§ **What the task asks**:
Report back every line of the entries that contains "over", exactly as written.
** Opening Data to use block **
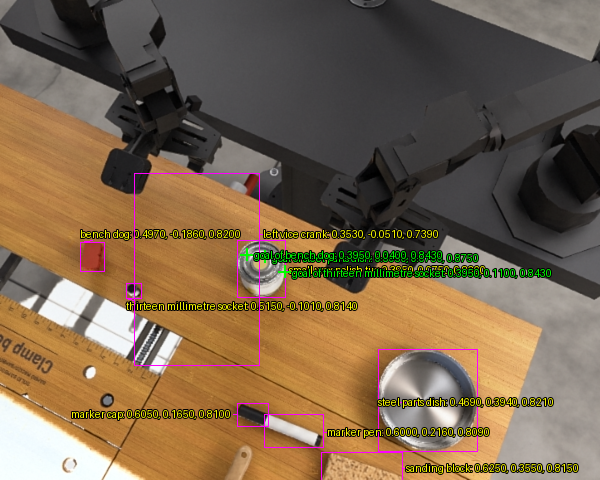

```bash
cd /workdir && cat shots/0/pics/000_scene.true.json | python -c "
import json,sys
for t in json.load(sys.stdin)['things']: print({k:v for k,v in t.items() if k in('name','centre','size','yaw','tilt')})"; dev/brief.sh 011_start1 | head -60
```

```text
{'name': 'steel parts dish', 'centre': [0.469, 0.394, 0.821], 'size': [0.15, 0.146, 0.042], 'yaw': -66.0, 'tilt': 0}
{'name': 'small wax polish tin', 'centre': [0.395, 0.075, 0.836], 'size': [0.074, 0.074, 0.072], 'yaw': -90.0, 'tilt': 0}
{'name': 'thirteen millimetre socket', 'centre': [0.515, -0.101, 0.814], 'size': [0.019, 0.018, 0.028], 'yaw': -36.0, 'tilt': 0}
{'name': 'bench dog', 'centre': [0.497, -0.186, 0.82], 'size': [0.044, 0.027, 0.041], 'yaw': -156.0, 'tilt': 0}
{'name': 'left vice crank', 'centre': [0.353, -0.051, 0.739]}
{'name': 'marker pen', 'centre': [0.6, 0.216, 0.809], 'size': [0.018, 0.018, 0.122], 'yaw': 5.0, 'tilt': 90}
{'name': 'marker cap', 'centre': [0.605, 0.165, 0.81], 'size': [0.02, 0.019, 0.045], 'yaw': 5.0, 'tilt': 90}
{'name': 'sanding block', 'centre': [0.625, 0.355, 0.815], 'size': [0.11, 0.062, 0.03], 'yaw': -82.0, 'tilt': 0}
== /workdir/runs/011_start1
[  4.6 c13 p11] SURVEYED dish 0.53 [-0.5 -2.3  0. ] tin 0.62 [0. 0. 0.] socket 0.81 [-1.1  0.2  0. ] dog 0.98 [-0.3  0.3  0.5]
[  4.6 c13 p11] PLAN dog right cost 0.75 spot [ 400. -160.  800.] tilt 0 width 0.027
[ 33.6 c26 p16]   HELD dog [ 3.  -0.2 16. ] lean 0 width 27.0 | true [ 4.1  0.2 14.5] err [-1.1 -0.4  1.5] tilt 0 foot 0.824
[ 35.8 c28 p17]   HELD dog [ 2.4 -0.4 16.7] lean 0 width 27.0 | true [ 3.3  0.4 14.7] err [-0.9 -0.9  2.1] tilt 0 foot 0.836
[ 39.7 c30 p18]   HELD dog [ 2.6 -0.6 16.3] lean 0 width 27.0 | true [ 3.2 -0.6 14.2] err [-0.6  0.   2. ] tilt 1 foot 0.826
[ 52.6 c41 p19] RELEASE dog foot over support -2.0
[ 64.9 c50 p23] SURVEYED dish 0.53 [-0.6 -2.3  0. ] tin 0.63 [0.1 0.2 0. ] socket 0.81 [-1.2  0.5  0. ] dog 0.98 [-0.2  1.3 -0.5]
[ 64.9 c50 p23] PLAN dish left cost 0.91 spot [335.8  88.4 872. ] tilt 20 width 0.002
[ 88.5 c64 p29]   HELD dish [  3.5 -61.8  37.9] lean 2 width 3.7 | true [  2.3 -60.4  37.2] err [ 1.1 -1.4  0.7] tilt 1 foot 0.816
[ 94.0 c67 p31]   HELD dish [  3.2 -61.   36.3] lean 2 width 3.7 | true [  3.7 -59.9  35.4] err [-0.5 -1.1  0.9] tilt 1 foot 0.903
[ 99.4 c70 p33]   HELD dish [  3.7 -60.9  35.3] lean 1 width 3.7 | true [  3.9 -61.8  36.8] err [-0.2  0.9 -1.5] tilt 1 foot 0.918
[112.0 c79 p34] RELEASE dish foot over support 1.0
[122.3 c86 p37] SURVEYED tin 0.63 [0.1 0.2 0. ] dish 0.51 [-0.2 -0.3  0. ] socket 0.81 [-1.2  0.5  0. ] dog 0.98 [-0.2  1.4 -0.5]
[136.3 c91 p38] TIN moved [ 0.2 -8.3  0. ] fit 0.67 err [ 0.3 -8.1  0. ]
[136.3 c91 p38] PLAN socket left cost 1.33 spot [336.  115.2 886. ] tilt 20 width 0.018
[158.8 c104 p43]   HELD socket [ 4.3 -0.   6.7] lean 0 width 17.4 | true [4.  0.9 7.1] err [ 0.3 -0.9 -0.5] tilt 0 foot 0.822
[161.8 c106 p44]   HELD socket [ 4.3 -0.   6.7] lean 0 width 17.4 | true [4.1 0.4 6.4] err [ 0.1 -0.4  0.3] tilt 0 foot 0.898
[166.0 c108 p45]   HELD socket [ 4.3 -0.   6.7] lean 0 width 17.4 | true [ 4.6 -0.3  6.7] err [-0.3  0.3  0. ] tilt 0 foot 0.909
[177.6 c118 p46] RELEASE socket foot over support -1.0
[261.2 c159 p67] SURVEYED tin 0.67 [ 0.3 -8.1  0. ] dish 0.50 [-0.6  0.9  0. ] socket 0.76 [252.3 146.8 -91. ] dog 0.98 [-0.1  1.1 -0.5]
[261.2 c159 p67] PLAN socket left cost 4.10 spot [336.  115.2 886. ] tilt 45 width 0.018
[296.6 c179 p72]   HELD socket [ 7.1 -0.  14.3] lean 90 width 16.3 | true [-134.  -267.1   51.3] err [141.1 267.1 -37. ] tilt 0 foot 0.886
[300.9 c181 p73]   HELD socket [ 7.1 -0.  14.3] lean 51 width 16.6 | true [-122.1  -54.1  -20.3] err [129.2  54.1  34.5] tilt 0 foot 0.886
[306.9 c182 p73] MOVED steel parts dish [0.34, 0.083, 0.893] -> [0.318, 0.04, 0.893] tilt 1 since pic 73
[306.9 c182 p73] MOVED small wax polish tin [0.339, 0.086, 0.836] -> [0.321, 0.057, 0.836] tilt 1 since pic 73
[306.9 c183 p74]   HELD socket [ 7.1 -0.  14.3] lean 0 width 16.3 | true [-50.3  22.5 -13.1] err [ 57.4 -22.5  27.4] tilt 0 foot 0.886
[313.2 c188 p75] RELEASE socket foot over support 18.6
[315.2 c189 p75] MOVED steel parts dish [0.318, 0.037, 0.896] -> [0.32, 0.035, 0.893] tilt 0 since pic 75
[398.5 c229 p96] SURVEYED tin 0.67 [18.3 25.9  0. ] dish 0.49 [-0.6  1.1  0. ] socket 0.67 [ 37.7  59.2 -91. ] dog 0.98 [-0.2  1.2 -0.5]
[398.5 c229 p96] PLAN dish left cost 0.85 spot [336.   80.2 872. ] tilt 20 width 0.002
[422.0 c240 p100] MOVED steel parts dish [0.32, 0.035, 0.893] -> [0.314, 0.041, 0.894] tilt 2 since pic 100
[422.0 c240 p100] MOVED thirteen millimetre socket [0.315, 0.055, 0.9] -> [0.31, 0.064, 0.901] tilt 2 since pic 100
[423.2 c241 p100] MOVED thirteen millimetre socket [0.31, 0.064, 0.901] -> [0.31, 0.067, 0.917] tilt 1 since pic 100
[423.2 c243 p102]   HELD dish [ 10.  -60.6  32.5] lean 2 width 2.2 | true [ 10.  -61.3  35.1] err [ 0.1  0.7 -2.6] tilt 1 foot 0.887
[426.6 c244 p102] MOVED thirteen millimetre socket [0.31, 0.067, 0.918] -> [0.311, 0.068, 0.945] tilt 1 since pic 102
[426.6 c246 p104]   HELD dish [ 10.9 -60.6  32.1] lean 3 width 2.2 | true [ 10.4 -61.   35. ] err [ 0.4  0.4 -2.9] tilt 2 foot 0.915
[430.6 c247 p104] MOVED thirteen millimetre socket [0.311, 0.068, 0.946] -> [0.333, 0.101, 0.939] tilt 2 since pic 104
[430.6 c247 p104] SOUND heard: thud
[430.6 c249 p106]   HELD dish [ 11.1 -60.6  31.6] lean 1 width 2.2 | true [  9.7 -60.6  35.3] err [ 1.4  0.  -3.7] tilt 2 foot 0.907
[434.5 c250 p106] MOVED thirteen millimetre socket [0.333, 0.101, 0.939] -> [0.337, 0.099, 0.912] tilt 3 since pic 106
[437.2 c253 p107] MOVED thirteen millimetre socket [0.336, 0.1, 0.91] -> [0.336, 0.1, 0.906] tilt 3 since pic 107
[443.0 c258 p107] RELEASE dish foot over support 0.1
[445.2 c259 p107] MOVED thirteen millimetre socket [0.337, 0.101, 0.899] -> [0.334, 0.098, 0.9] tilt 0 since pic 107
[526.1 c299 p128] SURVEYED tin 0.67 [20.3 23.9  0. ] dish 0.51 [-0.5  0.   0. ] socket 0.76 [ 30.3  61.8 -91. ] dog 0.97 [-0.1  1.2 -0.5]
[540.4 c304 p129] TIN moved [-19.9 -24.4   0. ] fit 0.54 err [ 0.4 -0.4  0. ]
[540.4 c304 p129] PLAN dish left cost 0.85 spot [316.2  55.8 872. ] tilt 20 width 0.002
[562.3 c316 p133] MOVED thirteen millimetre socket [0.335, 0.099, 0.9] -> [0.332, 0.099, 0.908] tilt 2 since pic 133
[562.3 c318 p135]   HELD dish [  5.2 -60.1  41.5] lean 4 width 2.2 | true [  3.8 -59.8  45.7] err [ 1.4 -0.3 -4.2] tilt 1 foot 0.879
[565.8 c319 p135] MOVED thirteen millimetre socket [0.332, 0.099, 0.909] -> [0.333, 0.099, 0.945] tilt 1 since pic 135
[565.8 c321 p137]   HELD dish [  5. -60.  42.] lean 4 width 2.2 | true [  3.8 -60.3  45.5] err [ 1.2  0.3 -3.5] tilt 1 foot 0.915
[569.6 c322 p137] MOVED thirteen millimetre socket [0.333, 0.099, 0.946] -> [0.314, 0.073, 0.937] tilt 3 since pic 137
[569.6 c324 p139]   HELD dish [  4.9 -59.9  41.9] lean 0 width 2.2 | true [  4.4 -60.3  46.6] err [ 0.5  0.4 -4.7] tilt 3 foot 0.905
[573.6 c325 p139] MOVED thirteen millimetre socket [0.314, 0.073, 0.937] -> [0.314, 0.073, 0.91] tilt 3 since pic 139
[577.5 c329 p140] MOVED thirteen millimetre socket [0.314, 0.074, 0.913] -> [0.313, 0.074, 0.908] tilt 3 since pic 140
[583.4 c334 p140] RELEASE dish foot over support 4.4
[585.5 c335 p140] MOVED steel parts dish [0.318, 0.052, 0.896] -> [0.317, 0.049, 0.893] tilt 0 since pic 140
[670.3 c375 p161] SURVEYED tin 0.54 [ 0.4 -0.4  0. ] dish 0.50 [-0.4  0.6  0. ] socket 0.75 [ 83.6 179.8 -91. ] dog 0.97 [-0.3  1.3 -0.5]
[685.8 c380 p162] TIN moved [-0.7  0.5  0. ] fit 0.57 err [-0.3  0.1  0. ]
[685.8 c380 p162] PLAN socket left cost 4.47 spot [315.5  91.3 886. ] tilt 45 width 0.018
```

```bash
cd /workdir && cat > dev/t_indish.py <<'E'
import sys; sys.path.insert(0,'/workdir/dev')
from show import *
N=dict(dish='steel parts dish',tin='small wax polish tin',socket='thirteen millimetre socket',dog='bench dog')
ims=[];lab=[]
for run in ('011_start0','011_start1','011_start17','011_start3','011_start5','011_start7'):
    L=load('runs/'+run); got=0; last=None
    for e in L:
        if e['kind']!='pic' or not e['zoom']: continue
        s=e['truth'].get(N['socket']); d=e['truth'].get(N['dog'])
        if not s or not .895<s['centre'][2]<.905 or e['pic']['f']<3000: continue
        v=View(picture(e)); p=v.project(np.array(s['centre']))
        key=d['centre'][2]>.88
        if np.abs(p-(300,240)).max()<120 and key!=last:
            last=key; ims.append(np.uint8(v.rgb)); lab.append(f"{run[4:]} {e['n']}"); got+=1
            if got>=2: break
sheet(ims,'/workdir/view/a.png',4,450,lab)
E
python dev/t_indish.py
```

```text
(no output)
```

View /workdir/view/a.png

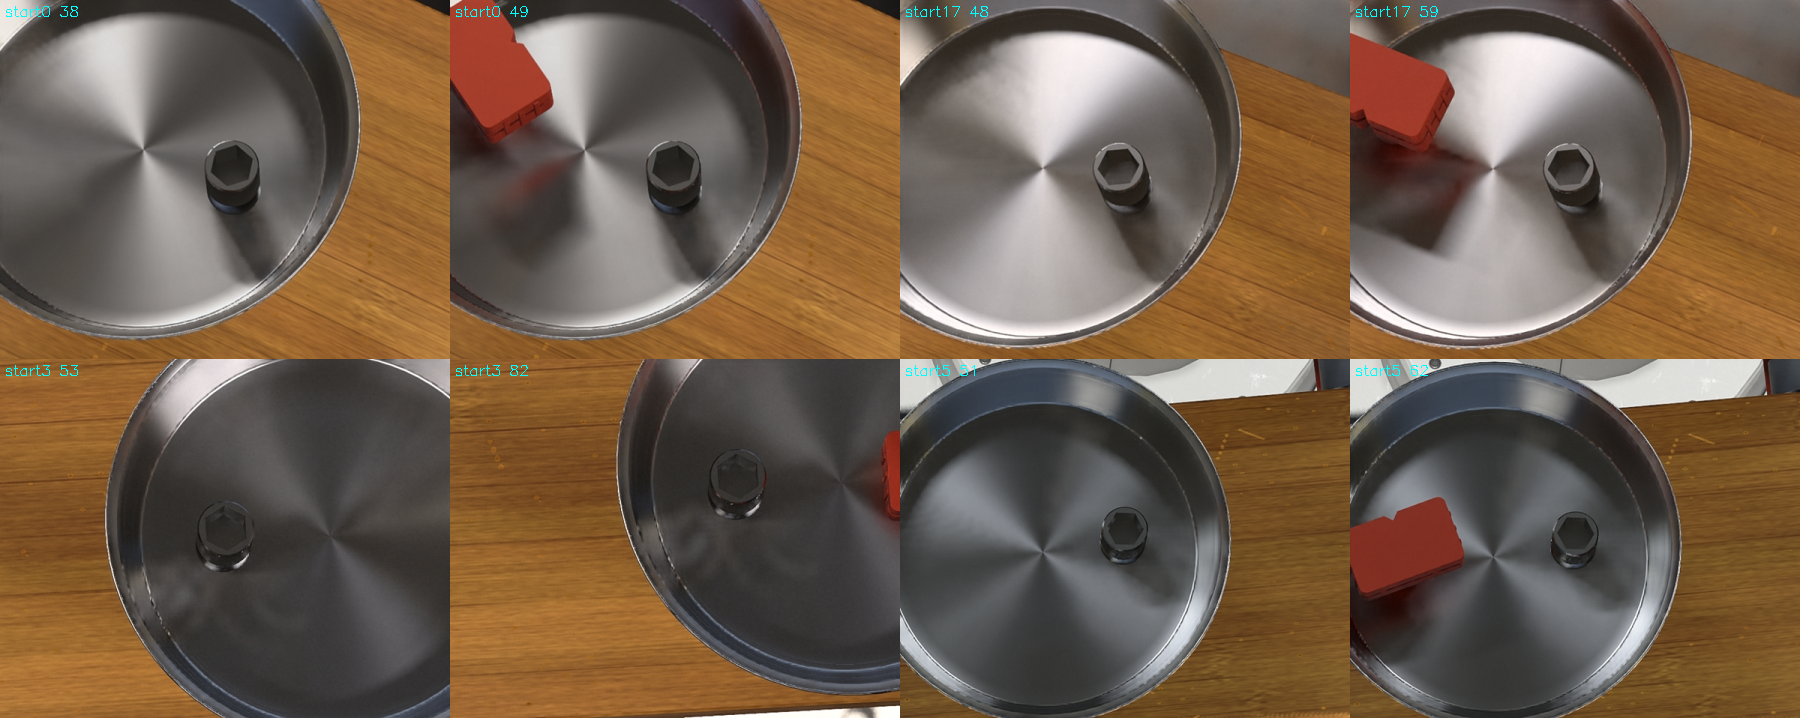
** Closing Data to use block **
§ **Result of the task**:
[ 52.6 c41 p19] RELEASE dog foot over support -2.0
[112.0 c79 p34] RELEASE dish foot over support 1.0
[177.6 c118 p46] RELEASE socket foot over support -1.0
[313.2 c188 p75] RELEASE socket foot over support 18.6
[443.0 c258 p107] RELEASE dish foot over support 0.1
[583.4 c334 p140] RELEASE dish foot over support 4.4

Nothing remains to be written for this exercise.